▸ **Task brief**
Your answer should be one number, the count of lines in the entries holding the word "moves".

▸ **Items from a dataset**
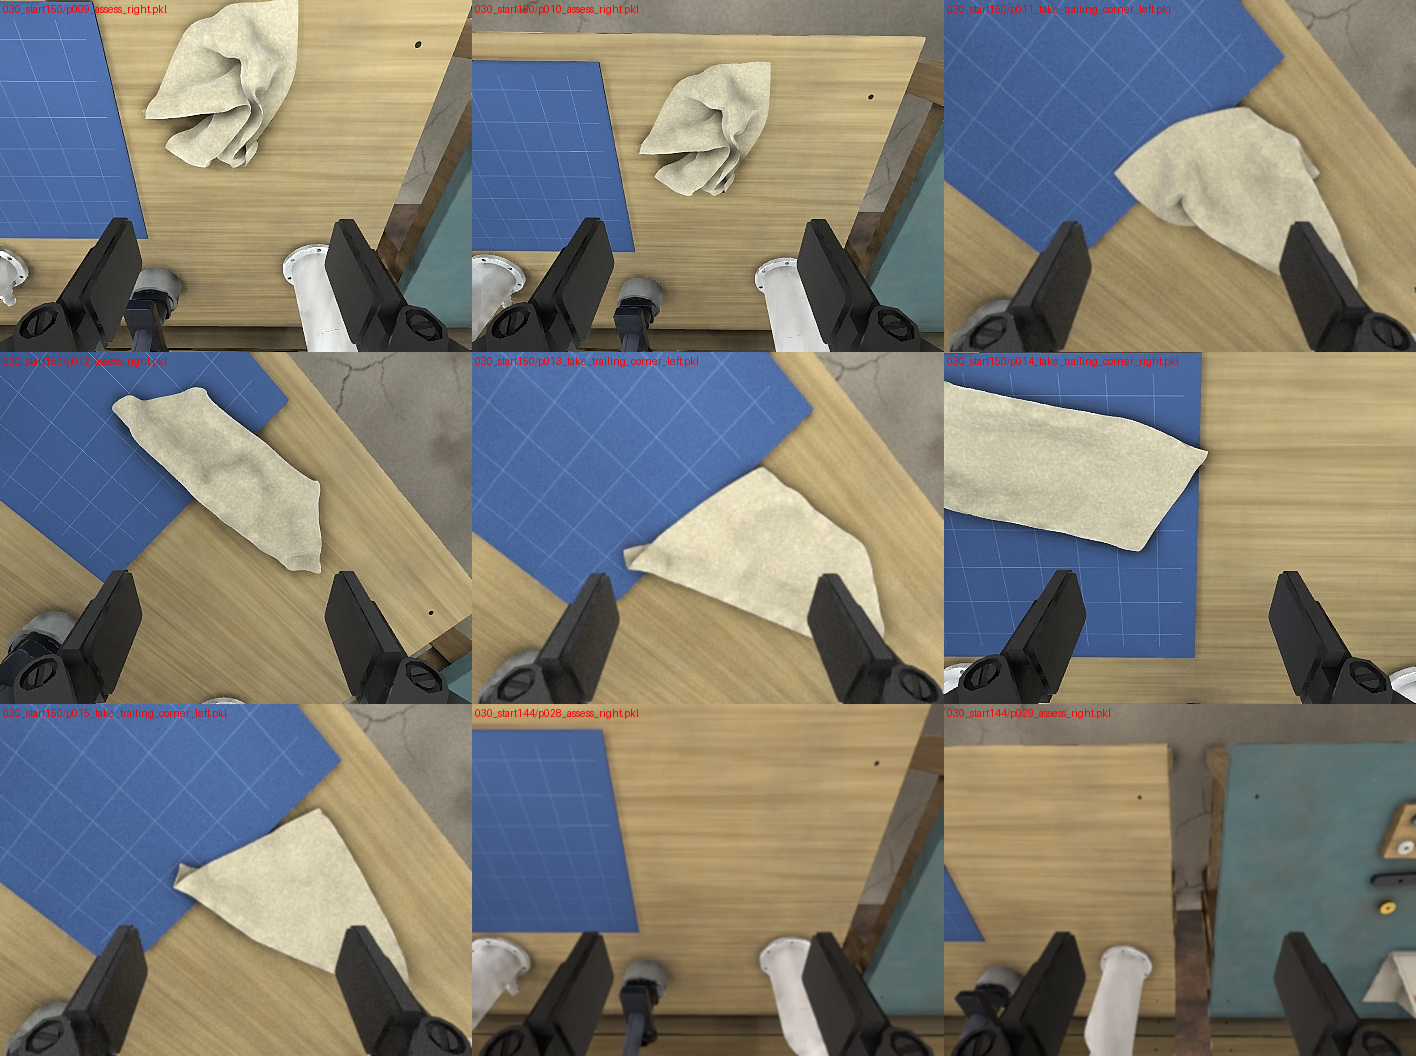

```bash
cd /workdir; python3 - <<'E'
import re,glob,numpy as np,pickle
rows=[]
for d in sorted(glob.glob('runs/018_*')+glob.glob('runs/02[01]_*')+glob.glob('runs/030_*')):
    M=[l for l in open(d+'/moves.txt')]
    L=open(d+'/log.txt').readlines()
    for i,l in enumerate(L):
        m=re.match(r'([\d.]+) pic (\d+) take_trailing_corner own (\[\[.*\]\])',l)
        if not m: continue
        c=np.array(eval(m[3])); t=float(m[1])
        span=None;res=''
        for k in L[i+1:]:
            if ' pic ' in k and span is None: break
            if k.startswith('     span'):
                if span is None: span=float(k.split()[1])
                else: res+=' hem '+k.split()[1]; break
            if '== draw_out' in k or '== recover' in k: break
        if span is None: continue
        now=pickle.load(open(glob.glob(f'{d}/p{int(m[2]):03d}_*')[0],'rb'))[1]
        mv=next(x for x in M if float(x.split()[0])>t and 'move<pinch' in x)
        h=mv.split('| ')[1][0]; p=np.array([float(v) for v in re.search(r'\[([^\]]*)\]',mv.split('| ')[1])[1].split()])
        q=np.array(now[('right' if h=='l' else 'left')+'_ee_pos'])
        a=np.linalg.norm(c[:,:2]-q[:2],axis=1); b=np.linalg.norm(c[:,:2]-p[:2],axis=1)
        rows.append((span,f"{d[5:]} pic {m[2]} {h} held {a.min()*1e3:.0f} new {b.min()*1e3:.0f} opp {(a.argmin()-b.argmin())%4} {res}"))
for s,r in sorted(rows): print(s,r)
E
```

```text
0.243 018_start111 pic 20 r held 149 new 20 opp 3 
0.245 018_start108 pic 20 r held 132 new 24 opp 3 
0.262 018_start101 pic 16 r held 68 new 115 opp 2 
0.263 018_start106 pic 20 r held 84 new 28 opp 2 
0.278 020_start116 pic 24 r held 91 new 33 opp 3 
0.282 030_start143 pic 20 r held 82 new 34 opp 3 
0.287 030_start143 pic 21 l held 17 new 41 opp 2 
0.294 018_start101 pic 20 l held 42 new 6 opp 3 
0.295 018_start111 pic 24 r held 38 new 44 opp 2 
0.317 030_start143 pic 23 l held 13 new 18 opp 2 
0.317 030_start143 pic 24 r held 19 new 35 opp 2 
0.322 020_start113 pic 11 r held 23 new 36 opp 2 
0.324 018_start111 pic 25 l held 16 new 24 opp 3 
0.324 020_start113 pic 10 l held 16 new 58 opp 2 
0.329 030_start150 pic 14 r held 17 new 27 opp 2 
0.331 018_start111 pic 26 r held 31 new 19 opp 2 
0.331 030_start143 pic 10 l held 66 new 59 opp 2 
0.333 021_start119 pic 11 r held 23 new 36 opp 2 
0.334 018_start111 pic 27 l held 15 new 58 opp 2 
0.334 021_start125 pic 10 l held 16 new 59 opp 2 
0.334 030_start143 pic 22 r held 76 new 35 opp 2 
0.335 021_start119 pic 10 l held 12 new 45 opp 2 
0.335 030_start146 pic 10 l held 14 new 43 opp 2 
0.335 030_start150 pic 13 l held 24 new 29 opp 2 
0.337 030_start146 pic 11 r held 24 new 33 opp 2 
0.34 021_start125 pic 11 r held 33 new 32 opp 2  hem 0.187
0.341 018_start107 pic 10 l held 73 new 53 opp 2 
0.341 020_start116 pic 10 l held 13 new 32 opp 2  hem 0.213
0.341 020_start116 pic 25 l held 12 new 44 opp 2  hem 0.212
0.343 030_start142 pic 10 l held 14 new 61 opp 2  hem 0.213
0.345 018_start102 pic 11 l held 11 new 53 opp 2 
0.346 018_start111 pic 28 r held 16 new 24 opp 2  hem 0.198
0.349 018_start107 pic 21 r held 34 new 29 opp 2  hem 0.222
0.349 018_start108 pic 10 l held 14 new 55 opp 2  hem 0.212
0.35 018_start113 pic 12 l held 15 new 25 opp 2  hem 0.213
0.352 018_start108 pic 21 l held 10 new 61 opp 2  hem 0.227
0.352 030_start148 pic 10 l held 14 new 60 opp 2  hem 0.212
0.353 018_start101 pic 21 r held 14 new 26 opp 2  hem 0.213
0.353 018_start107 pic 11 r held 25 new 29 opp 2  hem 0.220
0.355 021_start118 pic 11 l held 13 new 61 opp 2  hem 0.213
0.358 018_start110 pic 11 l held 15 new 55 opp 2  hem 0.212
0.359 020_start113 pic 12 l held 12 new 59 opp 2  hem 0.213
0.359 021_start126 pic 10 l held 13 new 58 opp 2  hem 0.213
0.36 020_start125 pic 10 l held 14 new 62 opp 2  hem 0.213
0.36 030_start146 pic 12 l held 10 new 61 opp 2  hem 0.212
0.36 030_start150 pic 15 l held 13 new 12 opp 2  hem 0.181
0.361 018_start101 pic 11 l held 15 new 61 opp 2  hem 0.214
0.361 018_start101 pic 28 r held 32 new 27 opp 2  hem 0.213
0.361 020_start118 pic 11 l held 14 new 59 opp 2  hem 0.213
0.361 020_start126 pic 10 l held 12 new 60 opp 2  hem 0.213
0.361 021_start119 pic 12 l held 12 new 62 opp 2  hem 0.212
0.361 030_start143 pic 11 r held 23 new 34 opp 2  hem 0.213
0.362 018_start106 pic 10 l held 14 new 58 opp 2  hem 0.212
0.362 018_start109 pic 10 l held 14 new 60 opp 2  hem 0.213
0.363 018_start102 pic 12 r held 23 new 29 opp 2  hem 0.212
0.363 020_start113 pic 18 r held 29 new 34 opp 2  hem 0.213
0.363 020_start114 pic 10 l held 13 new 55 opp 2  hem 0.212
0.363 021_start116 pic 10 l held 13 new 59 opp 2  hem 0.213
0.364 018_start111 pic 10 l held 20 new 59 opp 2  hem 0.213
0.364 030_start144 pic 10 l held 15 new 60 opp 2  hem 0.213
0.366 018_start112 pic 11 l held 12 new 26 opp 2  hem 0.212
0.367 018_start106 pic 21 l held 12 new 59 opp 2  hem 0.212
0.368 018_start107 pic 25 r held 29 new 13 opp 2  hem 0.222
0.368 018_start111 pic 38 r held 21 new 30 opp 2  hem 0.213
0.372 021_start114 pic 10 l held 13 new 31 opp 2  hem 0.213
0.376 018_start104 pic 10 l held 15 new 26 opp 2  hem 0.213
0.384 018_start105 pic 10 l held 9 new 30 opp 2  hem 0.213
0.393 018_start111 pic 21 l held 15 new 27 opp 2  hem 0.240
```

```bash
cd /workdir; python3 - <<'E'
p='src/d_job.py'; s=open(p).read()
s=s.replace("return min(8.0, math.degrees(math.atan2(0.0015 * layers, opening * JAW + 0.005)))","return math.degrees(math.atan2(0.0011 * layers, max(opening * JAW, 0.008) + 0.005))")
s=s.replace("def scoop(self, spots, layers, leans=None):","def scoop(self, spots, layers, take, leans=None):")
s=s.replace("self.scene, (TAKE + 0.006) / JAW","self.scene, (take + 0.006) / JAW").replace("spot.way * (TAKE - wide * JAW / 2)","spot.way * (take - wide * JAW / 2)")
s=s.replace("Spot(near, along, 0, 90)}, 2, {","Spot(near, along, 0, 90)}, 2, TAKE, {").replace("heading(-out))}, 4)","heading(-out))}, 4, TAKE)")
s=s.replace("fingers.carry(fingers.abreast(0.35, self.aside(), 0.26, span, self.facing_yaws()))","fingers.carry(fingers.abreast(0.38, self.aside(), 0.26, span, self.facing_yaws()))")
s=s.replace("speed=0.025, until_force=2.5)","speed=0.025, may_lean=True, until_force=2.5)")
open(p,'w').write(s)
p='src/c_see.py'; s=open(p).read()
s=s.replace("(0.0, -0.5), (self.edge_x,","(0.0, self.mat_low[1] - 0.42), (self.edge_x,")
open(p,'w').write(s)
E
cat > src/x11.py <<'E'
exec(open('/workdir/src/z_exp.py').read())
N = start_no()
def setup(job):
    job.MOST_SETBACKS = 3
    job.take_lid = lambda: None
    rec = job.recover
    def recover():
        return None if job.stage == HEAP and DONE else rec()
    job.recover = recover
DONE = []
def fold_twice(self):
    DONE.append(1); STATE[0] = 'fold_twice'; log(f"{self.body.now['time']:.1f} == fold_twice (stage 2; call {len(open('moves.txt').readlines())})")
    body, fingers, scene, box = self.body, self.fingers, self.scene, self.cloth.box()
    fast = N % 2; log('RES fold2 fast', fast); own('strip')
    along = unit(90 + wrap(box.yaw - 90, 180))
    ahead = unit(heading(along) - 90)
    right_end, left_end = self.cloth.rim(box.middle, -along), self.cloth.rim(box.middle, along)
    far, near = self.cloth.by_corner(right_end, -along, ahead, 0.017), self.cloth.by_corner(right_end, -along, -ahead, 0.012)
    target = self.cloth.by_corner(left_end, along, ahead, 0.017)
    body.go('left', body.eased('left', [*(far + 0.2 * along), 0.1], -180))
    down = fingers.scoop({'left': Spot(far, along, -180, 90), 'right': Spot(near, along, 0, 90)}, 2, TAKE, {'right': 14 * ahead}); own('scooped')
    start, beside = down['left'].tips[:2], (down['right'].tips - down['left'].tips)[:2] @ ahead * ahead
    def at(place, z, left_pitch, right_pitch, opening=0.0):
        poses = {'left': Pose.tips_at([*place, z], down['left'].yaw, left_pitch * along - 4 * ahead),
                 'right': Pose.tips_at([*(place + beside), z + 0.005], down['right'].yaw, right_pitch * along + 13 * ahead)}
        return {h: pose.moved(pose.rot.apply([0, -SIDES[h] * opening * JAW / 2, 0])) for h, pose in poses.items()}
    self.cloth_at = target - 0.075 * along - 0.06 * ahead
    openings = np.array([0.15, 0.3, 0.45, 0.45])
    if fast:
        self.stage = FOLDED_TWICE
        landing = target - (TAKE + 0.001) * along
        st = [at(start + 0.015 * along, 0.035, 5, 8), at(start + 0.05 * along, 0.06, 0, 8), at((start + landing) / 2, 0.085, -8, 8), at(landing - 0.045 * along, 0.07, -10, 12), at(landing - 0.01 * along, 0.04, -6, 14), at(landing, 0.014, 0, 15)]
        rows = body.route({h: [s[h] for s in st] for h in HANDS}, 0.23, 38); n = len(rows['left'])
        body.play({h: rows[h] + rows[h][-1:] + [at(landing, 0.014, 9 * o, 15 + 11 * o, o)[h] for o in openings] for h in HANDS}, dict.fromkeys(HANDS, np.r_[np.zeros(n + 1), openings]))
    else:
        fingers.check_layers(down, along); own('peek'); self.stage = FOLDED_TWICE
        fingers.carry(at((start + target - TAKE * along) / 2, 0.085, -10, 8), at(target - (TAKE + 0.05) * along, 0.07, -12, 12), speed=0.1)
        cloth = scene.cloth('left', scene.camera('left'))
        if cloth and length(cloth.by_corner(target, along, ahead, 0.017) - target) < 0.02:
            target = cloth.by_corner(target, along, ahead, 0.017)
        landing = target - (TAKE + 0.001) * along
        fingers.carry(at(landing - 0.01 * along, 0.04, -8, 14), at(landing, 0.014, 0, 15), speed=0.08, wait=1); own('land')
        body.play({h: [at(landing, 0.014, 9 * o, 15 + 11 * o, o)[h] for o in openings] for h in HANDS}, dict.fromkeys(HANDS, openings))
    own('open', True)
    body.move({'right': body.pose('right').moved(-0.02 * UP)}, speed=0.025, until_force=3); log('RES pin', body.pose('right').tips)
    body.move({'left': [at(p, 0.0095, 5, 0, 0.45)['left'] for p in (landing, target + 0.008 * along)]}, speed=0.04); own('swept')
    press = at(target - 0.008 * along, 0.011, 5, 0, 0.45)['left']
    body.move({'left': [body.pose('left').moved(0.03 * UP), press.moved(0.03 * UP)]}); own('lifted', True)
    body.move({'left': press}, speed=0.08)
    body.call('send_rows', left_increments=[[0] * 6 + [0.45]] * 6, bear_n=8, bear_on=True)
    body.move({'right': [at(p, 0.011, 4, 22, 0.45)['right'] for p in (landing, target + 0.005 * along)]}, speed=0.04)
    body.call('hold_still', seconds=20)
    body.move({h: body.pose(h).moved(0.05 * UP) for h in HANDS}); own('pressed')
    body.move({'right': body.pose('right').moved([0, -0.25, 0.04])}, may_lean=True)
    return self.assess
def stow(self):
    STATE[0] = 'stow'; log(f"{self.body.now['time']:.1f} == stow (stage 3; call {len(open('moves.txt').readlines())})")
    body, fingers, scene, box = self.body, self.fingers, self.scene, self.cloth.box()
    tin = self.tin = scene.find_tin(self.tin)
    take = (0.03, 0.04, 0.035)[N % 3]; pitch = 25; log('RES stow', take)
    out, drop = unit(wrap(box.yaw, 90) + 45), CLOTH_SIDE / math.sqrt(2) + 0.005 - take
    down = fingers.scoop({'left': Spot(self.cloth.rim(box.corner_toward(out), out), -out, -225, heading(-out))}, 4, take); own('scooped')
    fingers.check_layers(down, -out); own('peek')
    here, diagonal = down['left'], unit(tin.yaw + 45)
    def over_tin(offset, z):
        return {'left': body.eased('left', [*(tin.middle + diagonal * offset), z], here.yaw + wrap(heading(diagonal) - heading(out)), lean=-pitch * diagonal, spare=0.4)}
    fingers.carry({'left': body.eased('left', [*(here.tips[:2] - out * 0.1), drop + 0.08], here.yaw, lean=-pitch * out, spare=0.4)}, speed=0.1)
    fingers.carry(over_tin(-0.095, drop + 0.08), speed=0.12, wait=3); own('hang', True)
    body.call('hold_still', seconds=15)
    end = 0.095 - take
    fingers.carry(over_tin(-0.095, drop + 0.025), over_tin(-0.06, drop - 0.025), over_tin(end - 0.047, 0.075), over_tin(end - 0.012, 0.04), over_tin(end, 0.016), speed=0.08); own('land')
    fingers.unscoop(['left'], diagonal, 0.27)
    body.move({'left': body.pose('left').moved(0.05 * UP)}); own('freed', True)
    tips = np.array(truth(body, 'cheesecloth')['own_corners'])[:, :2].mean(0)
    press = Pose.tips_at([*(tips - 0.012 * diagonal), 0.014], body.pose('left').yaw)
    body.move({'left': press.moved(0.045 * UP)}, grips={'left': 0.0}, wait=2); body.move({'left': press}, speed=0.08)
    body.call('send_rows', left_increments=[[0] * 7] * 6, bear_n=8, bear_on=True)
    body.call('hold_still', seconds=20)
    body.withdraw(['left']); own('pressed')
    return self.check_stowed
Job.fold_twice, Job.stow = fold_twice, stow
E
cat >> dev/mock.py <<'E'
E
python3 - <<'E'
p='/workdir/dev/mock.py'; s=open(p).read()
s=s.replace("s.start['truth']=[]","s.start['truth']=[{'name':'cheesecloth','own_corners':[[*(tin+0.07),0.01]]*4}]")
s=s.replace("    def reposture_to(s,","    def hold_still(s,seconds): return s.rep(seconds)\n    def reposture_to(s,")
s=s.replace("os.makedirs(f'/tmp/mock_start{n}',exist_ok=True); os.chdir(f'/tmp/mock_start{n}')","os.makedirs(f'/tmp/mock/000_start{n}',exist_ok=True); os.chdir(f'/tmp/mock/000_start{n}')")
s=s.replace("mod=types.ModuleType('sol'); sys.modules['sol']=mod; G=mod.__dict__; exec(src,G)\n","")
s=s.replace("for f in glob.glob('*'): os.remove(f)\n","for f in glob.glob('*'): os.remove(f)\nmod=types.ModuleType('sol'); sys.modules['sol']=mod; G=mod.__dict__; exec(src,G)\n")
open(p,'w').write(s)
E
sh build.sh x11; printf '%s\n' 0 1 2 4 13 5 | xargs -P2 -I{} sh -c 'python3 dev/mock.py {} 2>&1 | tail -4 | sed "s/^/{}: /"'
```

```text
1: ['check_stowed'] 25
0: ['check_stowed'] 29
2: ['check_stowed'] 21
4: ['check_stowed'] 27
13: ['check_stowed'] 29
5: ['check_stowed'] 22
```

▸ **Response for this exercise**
3